A bird flapped from a tree suddenly. Leelo froze, and in the silence, she heard the faint sound of someone talking.

Two someones talking.

She dropped down behind a bramble bush, listening. She must have veered closer to the trail than she realized.

Leelo would know her cousin’s voice anywhere, but it took her a moment longer to recognize the second voice.

Hollis.

“It’s quieter without her there. I guess I should have expected that. Violet was always complaining about something. She was small for her age, you know, so she couldn’t do what the other kids could. She was always falling behind and yelling for me to wait up.”

“And did you?” Sage asked.

“Only if my parents made me...” His words faded as they disappeared farther into the woods, and Leelo realized she’d been holding her breath to hear him. She exhaled raggedly and sat down all the way. Hollis must have taken over her Watcher shift when Sage woke up and found her missing. Leelo had never lied to her cousin before, and now she could see the lies she’d have to carefully weave together multiplying.

What she really wanted to do right now was go home and climb back into her bed. Mama would come and look in on her, pressing her cool palm to Leelo’s forehead to check for fever, the way she always did when Leelo was ill. She would bring warm honey-lemon water and a hot stone wrapped in a knit cover for her feet. She would sit by Leelo’s bedside and stroke her hair and sing something soft and meaningless, not a true Endlan song, just something she’d made up to soothe Leelo as a baby.

Leelo longed for those early days, before Tate was born and her father was dead, before Aunt Ketty’s meanness crystallized into amber, when she and Sage were two girls in pigtail braids with no cares in the world.

She couldn’t do any of that, but she had nowhere else to go.

As she approached her cottage, Leelo felt a moment’s relief. It looked peaceful and safe amid the greenery of late spring. Her mother had planted red geraniums in the window boxes, their color bright and cheerful against the blue-and-white trim. She pulled off her leather boots and left them by the front door, relieved that only Mama’s were there. Ketty must be with the sheep.

Inside, Leelo found her mother sitting near the fire. Normally, they wouldn’t heat the house at this time of year, but she was always chilled lately.

“Ketty?” Fiona called when she heard the door open. “Oh, it’s you, dear.” Worry flickered across her brow. “Did something happen on duty?”

Leelo desperately wanted to tell her mother everything. She of all people would understand why Leelo had been unable to kill the outsider.

But she also knew she would be making her mother complicit if she told her about the young man, and whatever happened from this moment, she wouldn’t let her take any of the blame. Leelo wasn’t sure Mama’s heart could take it, and she couldn’t bear the thought of being shunned like Isola.

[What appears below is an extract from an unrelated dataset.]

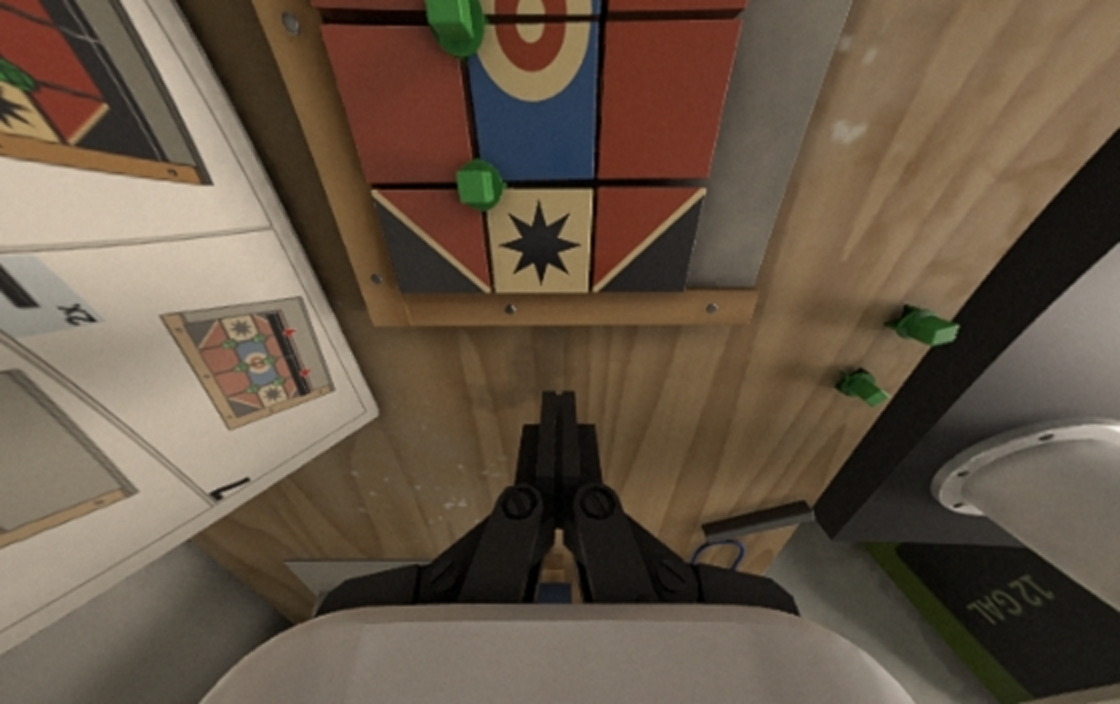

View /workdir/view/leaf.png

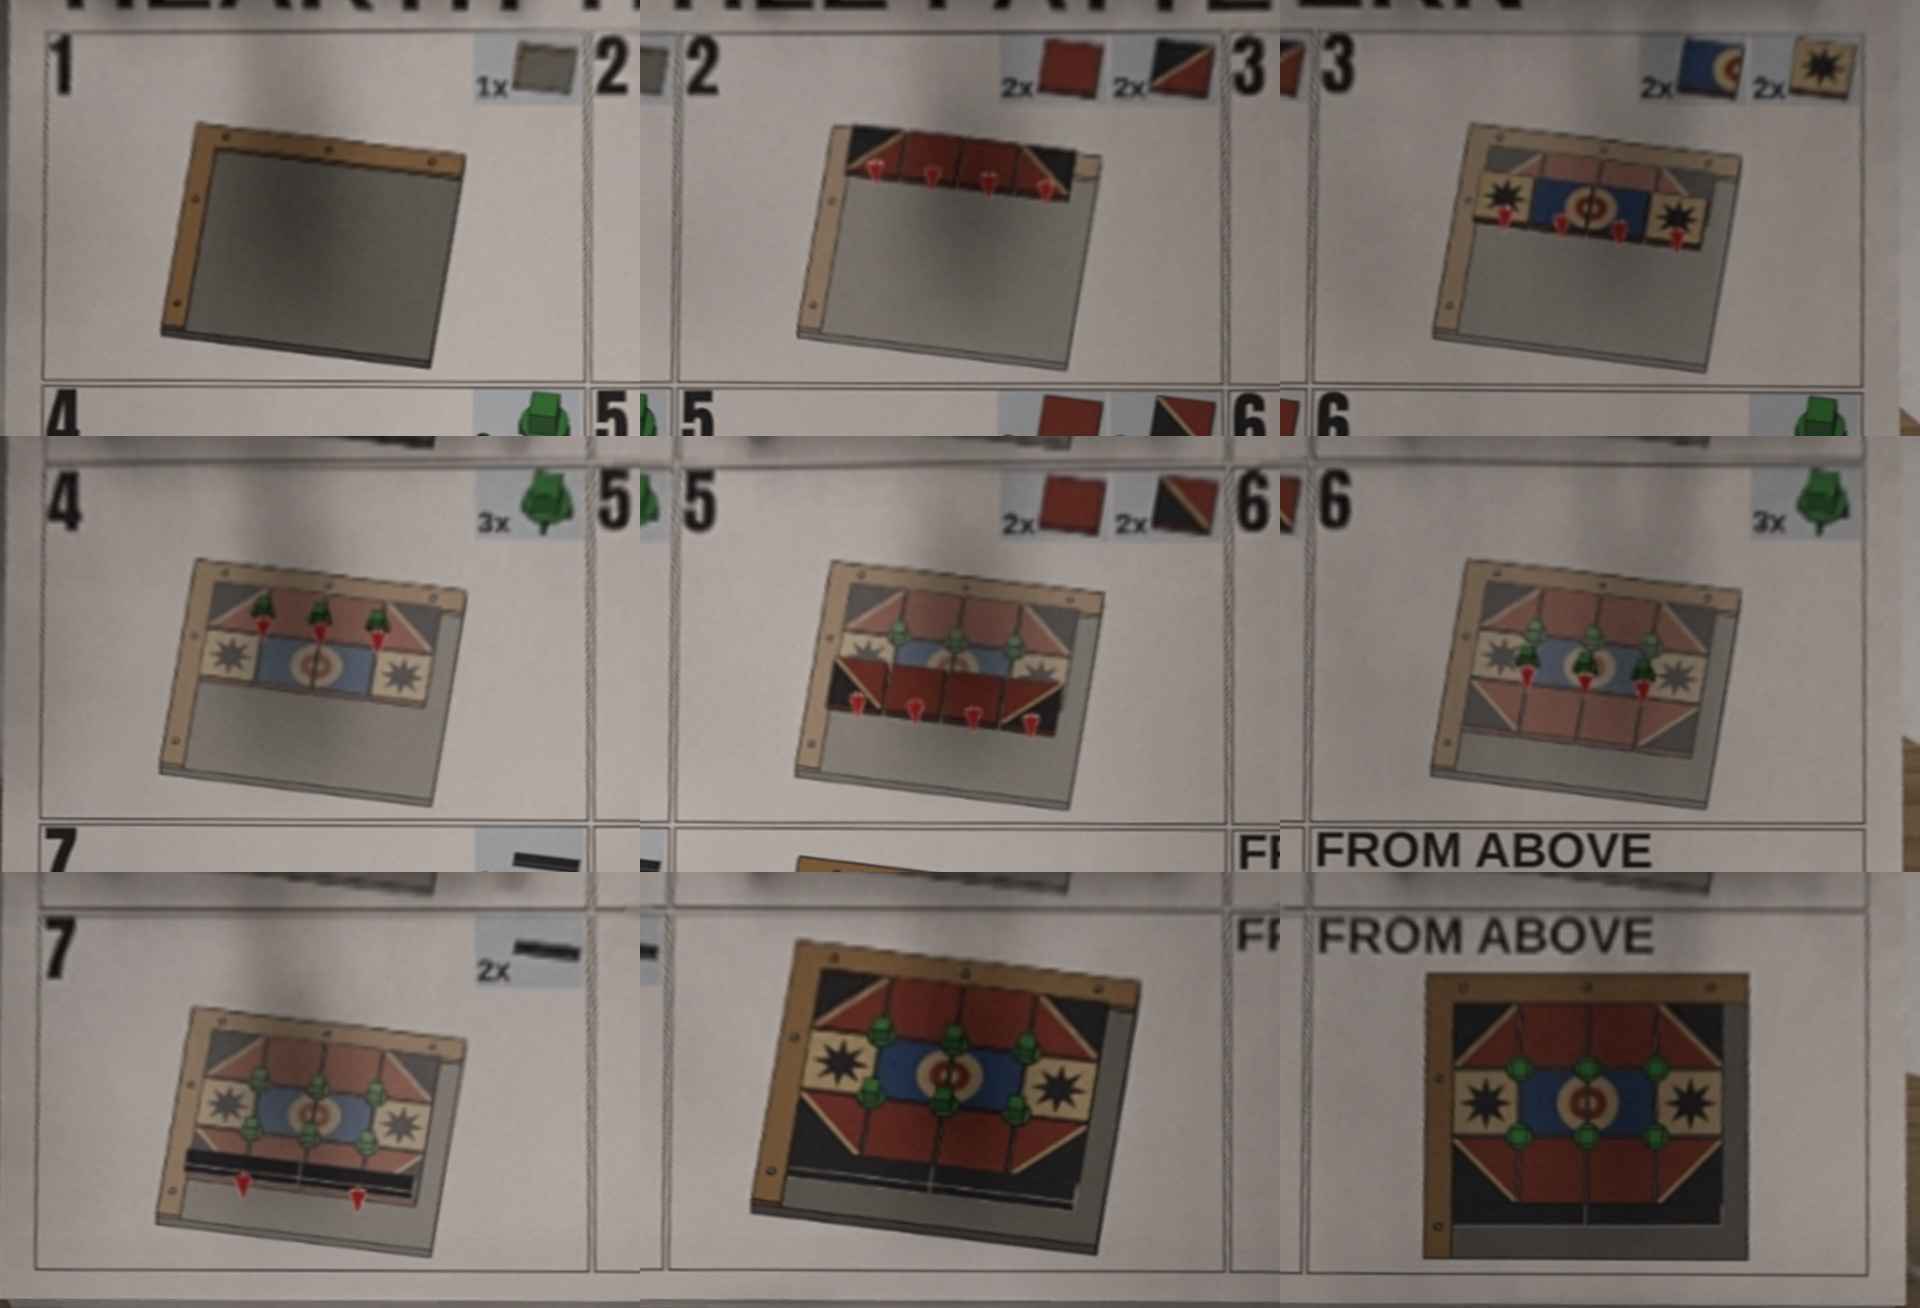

“I never made it to my Watch this morning,” Leelo said instead. “I missed Tate too much. I went into the woods, to be alone.”

If Fiona didn’t accept the lie, no one would, but she nodded and smiled gently. “I understand. Your aunt and Sage were already out when I came downstairs, but I suppose they noticed your absence.”

Leelo twisted her braid between her fingers. “Do you think I’ll be punished? I know it’s terrible to miss my Watch.”

Fiona patted the arm of her chair, inviting Leelo to sit. She wrapped her arms around Leelo’s waist and kissed her shoulder. “We’ll tell them I couldn’t sleep last night and I sent you out early this morning for some foxglove on the far side of the island. Ketty will still be angry, but she’ll forgive us.”